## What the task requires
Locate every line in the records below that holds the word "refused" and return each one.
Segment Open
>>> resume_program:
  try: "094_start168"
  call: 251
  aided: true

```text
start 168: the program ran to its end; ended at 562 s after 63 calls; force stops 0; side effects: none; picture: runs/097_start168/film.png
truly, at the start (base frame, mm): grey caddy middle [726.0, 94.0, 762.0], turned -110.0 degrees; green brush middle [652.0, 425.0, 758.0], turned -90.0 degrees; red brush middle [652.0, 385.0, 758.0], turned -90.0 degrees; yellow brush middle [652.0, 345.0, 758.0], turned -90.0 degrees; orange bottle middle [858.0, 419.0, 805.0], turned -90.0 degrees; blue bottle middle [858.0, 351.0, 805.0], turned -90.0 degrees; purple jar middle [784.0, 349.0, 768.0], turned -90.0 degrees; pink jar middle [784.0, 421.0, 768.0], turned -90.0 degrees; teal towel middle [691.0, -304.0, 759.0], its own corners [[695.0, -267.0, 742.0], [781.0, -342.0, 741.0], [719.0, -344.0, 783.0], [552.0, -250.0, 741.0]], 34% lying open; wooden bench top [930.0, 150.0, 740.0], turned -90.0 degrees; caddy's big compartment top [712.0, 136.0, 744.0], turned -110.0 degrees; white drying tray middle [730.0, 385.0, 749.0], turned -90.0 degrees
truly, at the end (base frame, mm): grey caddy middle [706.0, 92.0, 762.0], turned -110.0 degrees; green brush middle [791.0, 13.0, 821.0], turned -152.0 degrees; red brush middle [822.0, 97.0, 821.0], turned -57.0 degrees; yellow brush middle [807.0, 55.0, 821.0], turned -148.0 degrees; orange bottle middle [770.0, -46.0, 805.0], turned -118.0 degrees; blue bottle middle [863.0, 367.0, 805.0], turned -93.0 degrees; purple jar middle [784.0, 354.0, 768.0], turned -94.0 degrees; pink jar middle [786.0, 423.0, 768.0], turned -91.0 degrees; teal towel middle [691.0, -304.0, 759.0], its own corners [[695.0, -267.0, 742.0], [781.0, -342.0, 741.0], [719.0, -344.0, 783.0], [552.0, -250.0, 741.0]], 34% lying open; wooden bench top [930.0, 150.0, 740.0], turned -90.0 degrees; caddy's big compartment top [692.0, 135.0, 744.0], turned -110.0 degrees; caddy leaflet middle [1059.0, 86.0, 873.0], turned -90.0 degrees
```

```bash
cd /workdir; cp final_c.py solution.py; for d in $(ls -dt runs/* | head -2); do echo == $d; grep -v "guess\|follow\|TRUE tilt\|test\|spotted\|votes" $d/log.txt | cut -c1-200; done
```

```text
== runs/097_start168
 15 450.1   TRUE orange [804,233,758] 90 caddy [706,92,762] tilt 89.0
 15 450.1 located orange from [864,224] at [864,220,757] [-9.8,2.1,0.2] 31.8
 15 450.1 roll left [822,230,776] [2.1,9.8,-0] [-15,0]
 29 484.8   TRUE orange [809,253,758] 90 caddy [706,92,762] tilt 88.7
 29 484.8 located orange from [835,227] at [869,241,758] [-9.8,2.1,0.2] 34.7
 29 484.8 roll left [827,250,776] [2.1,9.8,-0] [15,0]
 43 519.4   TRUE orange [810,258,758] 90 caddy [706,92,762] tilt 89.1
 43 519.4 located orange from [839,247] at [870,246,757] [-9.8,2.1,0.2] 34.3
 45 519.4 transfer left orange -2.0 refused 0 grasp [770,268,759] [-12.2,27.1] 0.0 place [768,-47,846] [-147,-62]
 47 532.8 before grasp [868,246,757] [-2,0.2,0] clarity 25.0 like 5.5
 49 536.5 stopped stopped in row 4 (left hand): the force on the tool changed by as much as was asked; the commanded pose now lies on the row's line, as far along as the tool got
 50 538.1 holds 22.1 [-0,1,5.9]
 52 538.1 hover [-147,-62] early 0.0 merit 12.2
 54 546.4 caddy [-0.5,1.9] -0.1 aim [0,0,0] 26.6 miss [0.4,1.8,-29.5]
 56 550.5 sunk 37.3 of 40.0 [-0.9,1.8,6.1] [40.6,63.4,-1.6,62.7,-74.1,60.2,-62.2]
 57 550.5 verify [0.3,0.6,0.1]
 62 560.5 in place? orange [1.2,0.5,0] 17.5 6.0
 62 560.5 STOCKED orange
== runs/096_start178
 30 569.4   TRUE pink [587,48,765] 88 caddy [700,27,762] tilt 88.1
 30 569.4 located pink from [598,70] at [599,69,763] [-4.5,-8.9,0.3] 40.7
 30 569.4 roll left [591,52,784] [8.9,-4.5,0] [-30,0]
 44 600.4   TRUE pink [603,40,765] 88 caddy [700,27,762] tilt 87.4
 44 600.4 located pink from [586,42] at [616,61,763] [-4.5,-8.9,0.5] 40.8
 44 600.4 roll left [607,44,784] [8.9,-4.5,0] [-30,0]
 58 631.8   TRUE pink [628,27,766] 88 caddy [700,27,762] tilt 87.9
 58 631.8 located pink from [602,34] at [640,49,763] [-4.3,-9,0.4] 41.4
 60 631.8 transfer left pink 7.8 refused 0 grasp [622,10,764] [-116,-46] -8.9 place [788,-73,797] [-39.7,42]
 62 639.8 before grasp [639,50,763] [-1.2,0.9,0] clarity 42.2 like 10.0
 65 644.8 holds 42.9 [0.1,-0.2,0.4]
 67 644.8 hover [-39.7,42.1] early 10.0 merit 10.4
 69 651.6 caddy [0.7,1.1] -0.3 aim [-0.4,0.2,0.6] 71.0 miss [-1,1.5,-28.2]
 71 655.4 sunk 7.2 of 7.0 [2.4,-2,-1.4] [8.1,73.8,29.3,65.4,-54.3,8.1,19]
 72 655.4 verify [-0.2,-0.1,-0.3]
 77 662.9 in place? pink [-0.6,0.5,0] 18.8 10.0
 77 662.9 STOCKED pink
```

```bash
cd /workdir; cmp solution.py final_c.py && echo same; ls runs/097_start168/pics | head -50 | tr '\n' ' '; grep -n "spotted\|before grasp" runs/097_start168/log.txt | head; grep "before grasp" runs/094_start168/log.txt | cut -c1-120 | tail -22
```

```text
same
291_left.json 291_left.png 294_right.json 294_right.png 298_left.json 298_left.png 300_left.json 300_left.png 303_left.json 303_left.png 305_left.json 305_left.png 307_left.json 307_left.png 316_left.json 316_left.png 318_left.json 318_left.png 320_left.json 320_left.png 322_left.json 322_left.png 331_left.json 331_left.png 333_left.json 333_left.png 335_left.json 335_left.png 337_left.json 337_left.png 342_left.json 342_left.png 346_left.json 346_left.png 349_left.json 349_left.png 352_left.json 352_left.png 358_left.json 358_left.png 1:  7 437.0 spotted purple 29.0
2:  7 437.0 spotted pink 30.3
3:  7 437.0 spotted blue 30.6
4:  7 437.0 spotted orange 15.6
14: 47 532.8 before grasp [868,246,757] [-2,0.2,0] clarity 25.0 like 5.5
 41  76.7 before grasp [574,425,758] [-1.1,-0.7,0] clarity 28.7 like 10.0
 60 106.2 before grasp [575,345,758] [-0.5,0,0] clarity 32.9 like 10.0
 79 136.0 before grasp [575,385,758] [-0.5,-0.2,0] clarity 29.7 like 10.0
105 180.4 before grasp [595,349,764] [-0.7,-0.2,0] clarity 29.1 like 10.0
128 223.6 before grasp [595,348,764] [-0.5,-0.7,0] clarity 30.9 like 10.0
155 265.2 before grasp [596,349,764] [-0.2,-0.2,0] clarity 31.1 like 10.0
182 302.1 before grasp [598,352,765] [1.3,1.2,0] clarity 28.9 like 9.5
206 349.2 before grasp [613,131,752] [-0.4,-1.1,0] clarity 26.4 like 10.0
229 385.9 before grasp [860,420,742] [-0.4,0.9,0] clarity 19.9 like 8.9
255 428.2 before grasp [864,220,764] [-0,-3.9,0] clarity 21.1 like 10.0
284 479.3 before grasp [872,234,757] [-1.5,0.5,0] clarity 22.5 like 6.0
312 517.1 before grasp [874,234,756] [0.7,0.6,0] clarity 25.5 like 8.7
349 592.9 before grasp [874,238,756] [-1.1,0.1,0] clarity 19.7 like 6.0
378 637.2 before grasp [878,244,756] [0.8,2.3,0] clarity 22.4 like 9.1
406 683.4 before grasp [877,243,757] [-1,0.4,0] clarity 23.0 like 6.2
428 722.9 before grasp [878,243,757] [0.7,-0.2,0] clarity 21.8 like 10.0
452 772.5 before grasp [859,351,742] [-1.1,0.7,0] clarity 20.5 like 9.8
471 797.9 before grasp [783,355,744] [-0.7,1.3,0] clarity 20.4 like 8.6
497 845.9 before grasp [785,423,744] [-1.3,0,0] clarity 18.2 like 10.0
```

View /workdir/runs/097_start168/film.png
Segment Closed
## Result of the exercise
 45 519.4 transfer left orange -2.0 refused 0 grasp [770,268,759] [-12.2,27.1] 0.0 place [768,-47,846] [-147,-62]
 60 631.8 transfer left pink 7.8 refused 0 grasp [622,10,764] [-116,-46] -8.9 place [788,-73,797] [-39.7,42]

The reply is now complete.